August 3, 2023 by Tanya 3 Comments

Bacon Vinaigrette

A glass jar filled with warm bacon vinaigrette.

Add an extra depth of flavor to your favorite green salads with this simple Bacon Vinaigrette recipe. I render the bacon fat, then combine it with apple cider vinegar, maple syrup, and Dijon mustard, for a delicious bacon salad dressing that is out of this world!

A glass jar filled with warm bacon vinaigrette.

This post contains affiliate links, please read my full disclaimer here.

The full recipe with ingredients/instructions is available on the recipe card at the bottom of the post. Important tips/tricks are also included in the blog post.

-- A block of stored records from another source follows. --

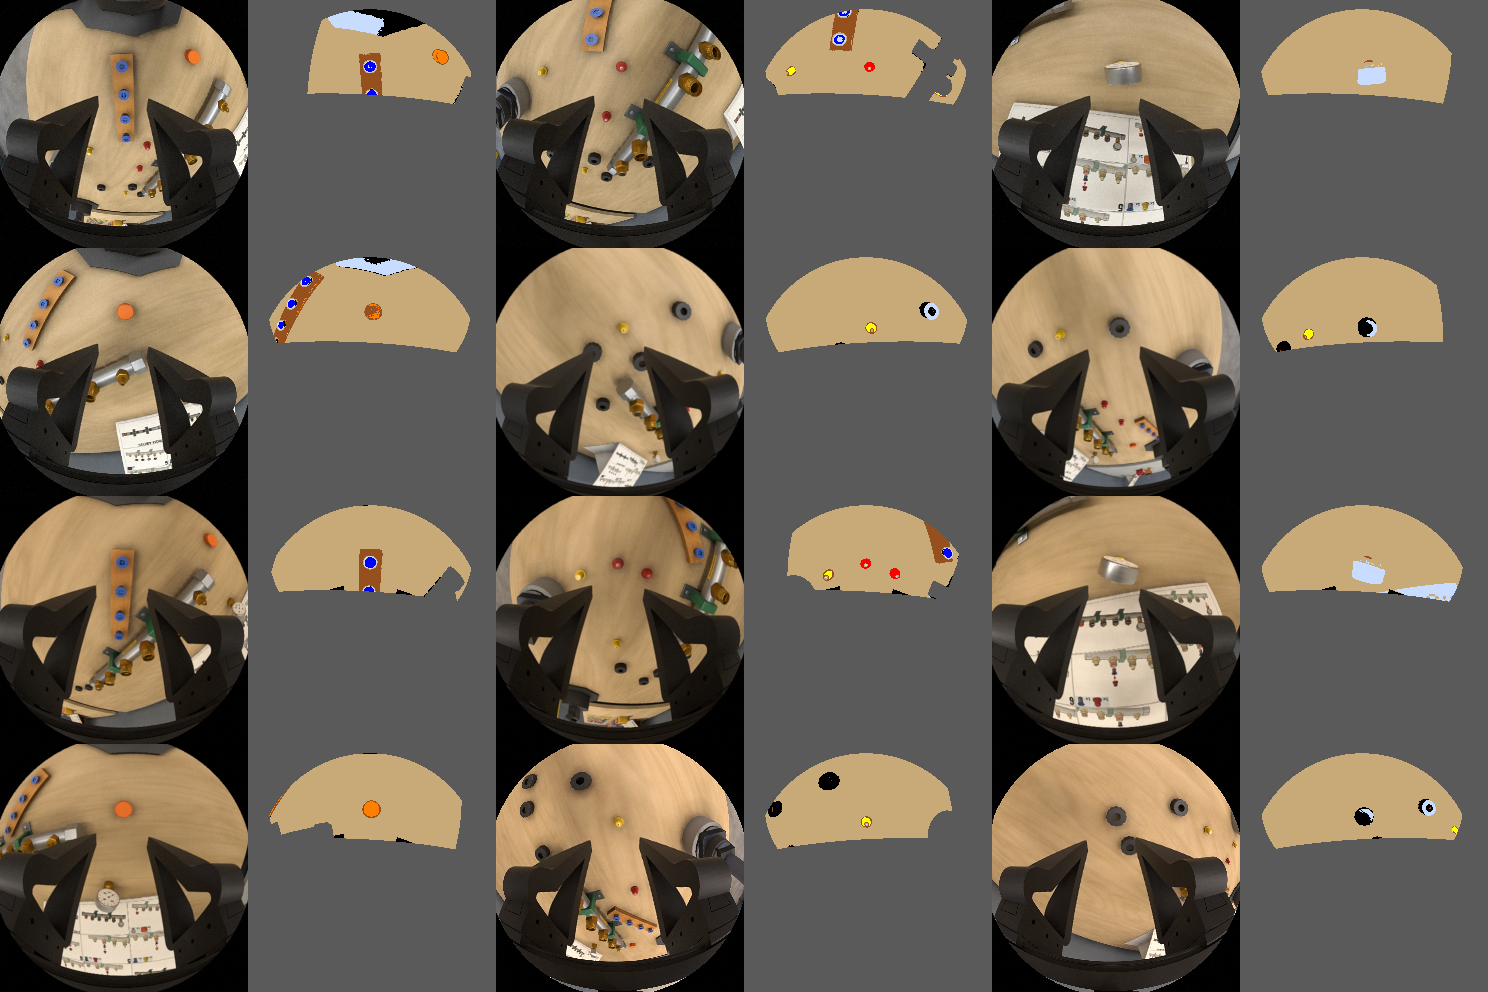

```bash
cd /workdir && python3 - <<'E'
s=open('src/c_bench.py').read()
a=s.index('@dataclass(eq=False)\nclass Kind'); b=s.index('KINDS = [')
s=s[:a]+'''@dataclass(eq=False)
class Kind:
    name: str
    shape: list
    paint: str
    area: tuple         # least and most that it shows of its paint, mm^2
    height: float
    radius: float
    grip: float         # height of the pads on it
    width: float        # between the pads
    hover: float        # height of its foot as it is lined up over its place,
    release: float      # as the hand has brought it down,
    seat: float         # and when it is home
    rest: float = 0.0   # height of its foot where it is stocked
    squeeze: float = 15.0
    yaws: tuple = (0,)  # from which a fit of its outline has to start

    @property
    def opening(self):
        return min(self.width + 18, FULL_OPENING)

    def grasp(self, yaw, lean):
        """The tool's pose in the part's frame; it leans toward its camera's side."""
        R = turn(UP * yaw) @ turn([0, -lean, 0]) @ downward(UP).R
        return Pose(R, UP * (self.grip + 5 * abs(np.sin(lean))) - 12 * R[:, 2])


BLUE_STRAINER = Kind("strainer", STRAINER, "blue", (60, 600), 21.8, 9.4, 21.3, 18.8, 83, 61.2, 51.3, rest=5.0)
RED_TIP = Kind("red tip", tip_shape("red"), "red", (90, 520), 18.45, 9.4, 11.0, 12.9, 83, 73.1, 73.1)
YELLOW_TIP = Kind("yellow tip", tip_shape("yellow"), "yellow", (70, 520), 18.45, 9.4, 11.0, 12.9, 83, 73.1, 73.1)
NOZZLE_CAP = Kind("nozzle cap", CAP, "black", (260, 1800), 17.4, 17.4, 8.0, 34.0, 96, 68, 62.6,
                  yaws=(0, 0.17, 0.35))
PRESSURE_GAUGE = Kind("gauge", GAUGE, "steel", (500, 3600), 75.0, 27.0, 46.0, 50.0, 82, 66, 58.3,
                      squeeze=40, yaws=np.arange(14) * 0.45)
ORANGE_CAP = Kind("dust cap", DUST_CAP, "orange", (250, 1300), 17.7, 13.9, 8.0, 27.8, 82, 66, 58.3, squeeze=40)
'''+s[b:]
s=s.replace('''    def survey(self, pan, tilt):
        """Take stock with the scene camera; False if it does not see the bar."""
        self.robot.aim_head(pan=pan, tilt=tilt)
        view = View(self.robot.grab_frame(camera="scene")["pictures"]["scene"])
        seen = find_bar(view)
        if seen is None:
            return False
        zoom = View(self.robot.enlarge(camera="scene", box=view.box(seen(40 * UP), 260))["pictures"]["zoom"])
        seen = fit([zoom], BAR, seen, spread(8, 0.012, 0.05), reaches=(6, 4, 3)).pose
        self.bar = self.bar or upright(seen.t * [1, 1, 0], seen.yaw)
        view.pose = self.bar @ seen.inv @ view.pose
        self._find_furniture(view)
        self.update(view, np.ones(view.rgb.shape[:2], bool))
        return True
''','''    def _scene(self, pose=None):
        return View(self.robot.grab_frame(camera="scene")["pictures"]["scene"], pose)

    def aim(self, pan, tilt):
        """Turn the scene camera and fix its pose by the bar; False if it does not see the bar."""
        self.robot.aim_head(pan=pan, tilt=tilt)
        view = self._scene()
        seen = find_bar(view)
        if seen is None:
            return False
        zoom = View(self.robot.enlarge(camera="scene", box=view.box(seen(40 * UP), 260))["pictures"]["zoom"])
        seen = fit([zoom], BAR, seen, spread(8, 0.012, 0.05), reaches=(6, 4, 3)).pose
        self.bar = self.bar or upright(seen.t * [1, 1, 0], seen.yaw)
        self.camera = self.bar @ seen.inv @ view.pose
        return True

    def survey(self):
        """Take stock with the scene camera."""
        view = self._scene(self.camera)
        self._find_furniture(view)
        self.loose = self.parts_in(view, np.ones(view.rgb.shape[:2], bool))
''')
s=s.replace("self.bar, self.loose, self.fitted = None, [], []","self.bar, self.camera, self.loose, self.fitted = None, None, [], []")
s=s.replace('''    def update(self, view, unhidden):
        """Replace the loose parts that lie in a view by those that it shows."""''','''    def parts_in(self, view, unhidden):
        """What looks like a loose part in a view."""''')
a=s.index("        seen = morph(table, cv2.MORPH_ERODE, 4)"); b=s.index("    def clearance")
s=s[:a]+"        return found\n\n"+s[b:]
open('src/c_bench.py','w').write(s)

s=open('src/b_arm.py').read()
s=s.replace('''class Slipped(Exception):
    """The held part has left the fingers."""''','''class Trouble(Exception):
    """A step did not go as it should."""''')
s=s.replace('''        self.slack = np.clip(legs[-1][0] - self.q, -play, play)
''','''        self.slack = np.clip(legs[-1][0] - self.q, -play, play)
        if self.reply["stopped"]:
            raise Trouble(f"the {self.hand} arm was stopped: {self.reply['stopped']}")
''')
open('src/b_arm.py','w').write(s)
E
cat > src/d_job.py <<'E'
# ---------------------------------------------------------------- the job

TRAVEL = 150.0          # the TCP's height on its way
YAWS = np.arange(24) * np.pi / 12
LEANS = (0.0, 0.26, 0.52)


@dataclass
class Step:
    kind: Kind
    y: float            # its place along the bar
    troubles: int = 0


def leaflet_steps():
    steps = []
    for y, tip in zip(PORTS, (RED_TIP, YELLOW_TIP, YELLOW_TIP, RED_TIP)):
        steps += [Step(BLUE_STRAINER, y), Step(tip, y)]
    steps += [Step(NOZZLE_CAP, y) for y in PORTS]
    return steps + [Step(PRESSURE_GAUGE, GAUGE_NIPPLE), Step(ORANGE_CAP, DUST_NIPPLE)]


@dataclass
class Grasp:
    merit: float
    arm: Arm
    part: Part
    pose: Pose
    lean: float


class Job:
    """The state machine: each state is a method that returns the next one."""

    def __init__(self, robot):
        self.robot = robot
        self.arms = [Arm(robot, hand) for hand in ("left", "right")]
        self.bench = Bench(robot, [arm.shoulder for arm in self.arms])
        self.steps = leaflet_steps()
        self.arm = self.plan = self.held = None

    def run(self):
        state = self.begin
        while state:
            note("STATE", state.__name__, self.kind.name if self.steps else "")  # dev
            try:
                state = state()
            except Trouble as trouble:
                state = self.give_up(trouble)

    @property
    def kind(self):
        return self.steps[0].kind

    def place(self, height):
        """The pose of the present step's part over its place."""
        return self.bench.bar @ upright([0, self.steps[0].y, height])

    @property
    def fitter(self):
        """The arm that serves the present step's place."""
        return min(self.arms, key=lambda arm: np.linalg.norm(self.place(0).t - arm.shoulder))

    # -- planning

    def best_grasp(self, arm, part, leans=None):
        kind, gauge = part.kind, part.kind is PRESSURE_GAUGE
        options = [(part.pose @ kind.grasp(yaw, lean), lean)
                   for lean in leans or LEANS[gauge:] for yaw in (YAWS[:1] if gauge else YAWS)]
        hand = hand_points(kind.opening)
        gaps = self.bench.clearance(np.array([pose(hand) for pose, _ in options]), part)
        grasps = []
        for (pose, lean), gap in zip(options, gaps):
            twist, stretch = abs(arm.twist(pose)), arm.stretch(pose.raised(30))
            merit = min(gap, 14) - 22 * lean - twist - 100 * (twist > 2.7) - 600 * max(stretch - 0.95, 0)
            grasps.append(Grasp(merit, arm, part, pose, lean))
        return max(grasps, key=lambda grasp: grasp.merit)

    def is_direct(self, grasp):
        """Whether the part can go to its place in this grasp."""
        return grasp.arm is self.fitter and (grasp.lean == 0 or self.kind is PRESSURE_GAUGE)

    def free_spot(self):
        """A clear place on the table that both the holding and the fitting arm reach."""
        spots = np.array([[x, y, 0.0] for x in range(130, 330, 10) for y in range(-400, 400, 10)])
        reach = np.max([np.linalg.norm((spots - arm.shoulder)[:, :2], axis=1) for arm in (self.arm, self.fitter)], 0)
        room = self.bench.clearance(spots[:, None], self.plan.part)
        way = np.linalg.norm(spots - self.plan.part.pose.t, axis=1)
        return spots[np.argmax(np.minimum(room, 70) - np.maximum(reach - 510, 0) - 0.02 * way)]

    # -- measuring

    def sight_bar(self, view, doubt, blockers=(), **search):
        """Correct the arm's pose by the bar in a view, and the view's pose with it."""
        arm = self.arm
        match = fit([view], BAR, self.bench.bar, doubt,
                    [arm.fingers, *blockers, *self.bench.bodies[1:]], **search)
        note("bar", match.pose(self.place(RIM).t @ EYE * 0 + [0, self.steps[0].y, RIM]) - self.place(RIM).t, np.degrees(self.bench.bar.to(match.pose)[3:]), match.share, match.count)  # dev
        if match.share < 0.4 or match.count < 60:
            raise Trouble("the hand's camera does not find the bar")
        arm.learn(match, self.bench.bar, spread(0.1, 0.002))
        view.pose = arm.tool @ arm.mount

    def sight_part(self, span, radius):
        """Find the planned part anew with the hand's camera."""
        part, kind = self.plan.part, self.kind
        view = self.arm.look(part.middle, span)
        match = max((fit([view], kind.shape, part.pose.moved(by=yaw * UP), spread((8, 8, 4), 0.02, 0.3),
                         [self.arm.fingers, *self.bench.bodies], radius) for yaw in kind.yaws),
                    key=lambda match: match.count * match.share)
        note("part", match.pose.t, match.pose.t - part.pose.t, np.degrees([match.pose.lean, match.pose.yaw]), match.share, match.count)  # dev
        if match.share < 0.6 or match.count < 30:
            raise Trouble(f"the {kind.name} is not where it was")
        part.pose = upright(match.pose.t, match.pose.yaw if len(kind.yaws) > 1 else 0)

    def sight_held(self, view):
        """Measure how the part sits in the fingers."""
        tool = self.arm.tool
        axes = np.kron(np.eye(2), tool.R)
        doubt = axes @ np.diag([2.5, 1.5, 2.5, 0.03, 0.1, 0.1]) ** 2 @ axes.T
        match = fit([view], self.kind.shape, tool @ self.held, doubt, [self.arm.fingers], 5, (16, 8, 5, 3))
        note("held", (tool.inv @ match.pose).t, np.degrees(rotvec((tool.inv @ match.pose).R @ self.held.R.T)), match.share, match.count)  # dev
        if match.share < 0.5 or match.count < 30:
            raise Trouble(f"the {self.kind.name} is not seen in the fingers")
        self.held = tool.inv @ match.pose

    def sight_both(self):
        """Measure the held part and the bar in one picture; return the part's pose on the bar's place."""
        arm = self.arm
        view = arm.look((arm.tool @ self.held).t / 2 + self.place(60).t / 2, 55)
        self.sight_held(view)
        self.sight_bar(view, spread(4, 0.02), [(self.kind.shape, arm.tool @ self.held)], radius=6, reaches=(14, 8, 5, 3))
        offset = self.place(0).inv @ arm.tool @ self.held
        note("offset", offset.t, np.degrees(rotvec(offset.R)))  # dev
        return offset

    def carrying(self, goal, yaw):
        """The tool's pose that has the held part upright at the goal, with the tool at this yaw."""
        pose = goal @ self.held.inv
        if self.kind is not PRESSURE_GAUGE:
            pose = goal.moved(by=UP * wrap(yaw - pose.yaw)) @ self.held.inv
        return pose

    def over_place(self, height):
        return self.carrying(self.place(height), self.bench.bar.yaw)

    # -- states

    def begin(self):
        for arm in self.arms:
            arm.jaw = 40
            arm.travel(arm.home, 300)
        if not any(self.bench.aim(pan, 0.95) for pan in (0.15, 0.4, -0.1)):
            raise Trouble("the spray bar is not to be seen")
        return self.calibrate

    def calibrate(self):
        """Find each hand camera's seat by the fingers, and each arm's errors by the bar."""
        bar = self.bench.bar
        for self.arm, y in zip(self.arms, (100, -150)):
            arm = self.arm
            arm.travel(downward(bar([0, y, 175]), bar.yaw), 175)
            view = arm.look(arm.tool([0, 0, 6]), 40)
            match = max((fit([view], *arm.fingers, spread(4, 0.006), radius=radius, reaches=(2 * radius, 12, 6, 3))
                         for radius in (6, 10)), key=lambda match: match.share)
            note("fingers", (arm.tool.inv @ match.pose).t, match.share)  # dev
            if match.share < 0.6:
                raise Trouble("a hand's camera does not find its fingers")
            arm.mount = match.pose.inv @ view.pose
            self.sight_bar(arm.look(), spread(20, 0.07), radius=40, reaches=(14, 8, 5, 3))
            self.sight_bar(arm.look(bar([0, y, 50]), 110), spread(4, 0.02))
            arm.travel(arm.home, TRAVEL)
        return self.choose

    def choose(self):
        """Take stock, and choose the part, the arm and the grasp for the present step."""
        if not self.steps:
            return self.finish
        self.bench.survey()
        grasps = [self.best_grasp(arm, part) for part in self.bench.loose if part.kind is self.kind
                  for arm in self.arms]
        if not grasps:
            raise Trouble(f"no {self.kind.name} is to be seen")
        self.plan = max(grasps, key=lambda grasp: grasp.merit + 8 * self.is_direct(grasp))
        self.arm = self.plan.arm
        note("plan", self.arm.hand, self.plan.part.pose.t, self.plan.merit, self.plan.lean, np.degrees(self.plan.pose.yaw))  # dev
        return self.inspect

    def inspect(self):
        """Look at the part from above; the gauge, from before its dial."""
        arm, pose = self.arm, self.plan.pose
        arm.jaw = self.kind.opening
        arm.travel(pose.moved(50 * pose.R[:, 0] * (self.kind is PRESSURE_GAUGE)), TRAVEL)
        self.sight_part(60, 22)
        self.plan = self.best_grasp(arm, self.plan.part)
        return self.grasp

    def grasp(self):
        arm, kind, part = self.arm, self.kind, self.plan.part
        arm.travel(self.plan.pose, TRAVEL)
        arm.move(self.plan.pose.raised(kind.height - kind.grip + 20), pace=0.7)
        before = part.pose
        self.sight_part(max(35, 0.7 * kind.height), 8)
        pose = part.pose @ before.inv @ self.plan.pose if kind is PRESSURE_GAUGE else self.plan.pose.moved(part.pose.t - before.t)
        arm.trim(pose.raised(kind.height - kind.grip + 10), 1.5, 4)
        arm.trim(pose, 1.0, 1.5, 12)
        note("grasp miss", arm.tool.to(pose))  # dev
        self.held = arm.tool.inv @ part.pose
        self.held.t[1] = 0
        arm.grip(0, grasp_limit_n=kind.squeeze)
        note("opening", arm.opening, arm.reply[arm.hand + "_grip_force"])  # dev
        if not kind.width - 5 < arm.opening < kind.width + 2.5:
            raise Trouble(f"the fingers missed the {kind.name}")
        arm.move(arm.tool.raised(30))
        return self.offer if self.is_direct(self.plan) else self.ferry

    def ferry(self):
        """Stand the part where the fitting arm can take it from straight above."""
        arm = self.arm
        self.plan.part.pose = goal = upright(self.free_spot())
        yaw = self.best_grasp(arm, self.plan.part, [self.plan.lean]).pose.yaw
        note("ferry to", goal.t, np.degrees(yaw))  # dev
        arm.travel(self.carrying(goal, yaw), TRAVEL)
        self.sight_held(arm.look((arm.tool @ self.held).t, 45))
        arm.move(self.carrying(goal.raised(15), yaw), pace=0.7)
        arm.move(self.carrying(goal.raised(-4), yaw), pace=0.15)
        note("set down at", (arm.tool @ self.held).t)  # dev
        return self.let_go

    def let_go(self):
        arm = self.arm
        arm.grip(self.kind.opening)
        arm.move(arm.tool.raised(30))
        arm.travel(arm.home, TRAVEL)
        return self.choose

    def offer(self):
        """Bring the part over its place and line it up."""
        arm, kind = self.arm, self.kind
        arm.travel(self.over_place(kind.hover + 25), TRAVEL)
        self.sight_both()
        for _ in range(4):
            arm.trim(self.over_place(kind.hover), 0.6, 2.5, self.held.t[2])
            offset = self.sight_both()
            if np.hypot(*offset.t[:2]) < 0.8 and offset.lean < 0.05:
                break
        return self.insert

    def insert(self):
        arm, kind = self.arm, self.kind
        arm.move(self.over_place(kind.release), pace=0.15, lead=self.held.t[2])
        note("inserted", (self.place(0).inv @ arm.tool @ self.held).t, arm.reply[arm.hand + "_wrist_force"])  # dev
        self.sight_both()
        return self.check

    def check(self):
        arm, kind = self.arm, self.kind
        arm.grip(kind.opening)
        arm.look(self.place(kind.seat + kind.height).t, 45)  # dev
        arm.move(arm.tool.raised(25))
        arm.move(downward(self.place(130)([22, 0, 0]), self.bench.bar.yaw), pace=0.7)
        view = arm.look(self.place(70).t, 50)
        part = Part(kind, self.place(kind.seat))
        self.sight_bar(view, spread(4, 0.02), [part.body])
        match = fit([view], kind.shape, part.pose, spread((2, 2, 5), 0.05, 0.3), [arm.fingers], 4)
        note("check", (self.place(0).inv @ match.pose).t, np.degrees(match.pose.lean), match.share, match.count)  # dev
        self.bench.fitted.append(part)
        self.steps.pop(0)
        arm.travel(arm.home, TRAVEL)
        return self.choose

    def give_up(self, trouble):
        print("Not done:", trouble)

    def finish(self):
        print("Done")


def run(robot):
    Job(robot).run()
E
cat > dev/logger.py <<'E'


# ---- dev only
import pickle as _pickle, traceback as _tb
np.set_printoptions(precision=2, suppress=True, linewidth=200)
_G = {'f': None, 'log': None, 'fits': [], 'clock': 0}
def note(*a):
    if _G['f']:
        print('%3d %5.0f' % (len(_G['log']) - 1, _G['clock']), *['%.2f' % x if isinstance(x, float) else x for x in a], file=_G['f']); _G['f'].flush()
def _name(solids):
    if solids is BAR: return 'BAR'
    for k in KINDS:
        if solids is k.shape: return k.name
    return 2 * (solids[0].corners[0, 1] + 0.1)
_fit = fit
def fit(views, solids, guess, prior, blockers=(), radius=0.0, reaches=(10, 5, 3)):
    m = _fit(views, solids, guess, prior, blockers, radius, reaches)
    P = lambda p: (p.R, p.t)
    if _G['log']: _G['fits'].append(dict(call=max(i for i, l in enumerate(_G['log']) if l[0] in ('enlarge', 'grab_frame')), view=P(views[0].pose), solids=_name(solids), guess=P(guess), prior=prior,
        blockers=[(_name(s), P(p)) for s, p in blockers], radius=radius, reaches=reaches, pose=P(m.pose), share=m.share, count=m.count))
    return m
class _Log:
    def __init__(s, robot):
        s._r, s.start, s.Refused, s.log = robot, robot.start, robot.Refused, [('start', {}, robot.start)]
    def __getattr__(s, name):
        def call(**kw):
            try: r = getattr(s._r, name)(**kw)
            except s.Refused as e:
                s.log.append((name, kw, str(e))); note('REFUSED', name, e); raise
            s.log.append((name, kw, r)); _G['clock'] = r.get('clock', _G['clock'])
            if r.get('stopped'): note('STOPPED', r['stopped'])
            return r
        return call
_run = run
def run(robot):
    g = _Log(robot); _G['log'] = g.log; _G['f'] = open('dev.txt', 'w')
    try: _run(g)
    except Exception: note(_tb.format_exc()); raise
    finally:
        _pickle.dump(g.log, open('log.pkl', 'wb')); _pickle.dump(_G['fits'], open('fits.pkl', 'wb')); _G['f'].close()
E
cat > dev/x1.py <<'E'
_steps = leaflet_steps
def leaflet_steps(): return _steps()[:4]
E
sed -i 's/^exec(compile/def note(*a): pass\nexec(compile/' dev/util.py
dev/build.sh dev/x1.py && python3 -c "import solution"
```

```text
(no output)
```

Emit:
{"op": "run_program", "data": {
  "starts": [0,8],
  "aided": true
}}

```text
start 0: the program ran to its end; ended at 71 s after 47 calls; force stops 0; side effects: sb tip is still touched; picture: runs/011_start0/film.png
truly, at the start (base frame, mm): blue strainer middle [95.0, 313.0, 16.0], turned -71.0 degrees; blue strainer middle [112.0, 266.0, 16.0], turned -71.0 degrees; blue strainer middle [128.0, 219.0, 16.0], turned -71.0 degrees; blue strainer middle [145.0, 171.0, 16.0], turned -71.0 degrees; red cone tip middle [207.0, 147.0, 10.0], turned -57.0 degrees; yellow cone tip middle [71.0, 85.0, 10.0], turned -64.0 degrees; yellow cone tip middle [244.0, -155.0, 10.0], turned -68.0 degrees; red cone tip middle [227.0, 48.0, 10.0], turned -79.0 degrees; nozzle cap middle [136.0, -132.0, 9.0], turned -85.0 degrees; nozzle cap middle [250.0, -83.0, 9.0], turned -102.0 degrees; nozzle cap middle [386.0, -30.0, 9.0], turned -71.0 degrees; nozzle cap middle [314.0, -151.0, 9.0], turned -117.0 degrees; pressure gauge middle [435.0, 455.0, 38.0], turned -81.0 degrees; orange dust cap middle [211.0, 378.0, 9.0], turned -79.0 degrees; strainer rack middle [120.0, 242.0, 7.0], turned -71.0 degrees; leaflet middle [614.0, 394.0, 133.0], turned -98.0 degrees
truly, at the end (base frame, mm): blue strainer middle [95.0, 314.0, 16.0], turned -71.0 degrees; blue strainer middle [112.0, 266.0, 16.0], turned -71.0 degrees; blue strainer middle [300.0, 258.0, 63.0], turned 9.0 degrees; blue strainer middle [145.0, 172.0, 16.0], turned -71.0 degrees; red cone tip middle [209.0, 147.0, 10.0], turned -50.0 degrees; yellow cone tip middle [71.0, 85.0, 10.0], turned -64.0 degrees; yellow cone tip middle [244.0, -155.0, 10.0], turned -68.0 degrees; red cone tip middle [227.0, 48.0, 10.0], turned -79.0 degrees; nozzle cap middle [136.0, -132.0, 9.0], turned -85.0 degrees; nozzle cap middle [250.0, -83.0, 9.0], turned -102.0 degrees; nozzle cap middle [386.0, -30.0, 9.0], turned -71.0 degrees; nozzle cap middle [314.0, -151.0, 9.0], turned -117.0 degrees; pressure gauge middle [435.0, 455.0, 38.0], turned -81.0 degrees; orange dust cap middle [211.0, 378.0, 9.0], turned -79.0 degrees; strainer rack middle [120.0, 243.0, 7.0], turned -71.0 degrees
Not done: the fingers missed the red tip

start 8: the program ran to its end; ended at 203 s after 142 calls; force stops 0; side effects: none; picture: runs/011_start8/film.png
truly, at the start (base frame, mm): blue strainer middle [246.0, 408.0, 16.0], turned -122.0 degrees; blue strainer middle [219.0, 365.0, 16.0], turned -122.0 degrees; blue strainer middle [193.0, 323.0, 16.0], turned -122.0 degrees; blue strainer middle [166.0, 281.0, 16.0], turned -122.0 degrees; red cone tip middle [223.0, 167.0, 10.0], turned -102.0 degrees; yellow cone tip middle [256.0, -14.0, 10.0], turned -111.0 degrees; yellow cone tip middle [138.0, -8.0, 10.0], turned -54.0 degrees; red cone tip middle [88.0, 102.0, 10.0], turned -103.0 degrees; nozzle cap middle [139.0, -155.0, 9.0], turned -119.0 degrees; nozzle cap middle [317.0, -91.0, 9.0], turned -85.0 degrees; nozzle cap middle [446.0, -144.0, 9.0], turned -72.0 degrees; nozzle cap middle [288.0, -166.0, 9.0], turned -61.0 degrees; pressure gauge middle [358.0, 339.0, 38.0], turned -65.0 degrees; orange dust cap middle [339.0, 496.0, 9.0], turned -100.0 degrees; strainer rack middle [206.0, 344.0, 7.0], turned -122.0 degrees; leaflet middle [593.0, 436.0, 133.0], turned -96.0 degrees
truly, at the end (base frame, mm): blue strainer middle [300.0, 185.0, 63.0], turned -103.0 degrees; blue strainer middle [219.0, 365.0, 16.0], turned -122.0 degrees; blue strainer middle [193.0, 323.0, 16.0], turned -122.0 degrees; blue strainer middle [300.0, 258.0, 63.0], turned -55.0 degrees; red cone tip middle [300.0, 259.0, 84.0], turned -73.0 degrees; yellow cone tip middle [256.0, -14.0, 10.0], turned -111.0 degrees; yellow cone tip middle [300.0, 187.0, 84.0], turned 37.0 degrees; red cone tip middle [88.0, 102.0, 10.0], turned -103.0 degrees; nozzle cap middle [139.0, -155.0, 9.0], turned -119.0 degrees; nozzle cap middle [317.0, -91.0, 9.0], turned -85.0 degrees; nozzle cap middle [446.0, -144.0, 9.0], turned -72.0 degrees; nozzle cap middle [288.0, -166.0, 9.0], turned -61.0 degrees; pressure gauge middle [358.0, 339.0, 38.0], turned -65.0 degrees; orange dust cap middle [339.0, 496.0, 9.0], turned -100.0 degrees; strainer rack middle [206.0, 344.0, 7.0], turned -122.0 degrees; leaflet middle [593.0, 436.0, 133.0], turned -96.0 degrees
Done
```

I enjoy whipping up a good and delicious dressing to go over my salads. I've been exploring hot dressings, and this bacon dressing has got to be one of my favorites. In my Collard Green Salad, this easy bacon vinaigrette is my go-to.

This easy bacon dressing can be made in minutes and can be storef for up to 5 days in the refrigerator; ready to add a punch of flavor to any dish.

This is a salad dressing that is best served warm, so pour over some freshly boiled potatoes, or steamed Brussels sprouts. It would also work as a treat with grilled steak or chicken; the options are endless.

I've cooked strips of bacon to make the dressing, adding the chopped bacon pieces back into the vinaigrette. However, if you happen to be cooking bacon for another dish, you could also use leftover bacon fat to make this bacon vinaigrette, and you'd get a very similar result.

Ingredients

  • Bacon - I use thick-cut bacon, chopped into 1-inch pieces. Any pork bacon will work, though.
  • Shallot - has a great mild flavor.
  • Garlic
  • Apple cider vinegar
  • Dijon mustard
  • Maple syrup
  • Salt - the amount you need to add will depend on the saltiness of the bacon, so add to taste.
  • Black pepper
Bacon vinaigrette recipe ingredients.

Tools needed for this recipe

  • Skillet
  • Glass jar with a lid, or similar airtight container

How to make bacon vinaigrette

Cook the bacon slices in a large skillet over medium heat until crispy, about 8 to 10 minutes.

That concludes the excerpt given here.